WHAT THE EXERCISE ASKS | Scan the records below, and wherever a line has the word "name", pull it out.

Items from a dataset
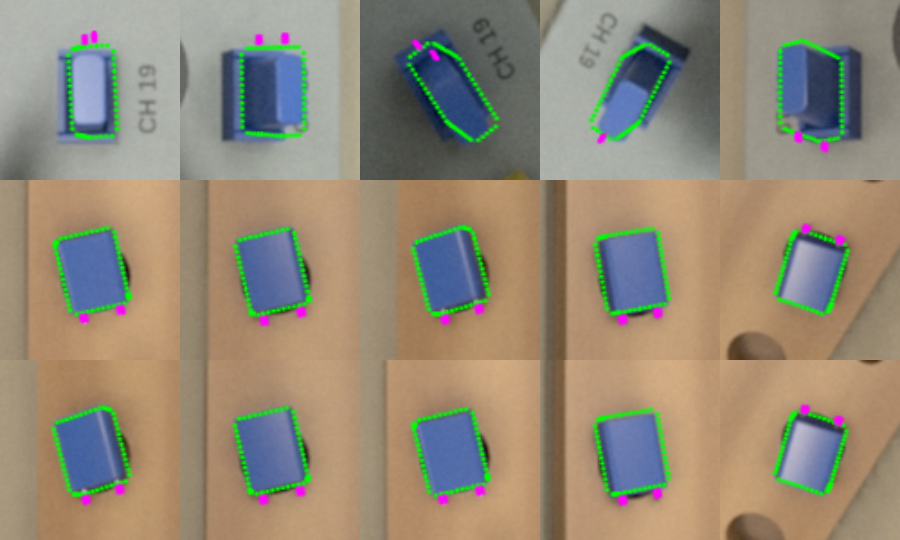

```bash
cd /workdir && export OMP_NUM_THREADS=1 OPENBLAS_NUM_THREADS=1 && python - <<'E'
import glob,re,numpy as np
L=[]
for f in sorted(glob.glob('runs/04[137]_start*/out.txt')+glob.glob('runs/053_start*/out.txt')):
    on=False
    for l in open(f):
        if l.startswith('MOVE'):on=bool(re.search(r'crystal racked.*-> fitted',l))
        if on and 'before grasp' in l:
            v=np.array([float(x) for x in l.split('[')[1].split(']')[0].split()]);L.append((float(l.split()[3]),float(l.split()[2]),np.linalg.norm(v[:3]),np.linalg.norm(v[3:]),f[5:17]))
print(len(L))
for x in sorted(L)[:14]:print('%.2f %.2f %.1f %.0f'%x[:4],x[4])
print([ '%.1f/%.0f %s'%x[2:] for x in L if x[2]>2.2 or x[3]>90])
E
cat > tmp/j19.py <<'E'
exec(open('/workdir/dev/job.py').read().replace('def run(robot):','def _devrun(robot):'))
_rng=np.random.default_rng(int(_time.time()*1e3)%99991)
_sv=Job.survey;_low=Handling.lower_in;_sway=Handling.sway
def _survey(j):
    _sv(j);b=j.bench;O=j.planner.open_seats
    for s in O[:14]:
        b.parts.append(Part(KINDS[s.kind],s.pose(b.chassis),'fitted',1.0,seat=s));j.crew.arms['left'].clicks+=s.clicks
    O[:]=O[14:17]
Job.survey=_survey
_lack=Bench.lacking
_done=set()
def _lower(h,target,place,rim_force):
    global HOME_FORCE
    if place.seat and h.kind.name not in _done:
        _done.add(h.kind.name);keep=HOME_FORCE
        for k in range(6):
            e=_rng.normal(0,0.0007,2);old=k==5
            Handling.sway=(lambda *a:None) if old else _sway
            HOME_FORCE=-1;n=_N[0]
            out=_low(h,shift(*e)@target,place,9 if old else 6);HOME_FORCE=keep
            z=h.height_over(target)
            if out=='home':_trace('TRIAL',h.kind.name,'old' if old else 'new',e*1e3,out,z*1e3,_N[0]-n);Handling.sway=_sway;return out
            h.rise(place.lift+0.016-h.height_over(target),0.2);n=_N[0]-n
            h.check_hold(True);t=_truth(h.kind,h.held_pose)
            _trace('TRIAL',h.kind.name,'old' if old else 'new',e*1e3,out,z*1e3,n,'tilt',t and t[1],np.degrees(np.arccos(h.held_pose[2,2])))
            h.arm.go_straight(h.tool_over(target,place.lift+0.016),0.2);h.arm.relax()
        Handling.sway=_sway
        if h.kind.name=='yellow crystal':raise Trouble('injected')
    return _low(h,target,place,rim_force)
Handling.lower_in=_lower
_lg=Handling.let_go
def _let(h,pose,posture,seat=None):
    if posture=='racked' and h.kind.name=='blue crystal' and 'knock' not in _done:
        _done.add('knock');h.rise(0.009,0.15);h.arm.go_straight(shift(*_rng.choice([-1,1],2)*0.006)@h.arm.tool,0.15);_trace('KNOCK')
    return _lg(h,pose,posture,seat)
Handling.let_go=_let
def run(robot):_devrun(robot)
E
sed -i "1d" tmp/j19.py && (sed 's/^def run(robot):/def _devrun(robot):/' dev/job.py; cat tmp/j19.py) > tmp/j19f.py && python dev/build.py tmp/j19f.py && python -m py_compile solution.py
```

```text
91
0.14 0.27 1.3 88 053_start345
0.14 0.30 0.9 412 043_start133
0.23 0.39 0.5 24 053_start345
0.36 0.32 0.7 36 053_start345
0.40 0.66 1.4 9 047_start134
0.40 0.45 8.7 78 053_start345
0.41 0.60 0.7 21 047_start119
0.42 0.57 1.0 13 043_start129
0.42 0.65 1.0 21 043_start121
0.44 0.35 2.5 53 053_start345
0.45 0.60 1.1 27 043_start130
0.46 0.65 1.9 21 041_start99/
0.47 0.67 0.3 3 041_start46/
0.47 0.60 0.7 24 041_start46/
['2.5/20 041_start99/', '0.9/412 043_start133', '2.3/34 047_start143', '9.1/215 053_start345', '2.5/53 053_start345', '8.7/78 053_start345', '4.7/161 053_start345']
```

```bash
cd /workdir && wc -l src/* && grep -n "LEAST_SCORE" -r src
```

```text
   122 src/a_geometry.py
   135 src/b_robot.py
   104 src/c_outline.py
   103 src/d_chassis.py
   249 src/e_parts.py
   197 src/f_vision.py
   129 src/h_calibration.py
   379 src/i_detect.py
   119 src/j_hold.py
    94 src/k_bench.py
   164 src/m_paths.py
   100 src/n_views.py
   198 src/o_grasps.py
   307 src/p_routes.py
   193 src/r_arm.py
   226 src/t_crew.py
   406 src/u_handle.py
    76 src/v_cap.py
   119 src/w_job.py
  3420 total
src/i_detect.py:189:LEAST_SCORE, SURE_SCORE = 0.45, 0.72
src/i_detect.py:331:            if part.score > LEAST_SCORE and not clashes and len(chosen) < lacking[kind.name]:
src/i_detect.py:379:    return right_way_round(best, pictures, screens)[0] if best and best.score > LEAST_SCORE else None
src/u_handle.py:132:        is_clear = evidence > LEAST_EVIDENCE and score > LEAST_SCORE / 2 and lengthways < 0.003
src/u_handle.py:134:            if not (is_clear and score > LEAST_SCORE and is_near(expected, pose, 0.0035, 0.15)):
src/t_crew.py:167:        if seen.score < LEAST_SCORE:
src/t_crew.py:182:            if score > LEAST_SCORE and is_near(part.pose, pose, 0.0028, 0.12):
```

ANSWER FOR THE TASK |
    if place.seat and h.kind.name not in _done:
        _done.add(h.kind.name);keep=HOME_FORCE
            if out=='home':_trace('TRIAL',h.kind.name,'old' if old else 'new',e*1e3,out,z*1e3,_N[0]-n);Handling.sway=_sway;return out
            _trace('TRIAL',h.kind.name,'old' if old else 'new',e*1e3,out,z*1e3,n,'tilt',t and t[1],np.degrees(np.arccos(h.held_pose[2,2])))
        if h.kind.name=='yellow crystal':raise Trouble('injected')
    if posture=='racked' and h.kind.name=='blue crystal' and 'knock' not in _done:
src/i_detect.py:331:            if part.score > LEAST_SCORE and not clashes and len(chosen) < lacking[kind.name]:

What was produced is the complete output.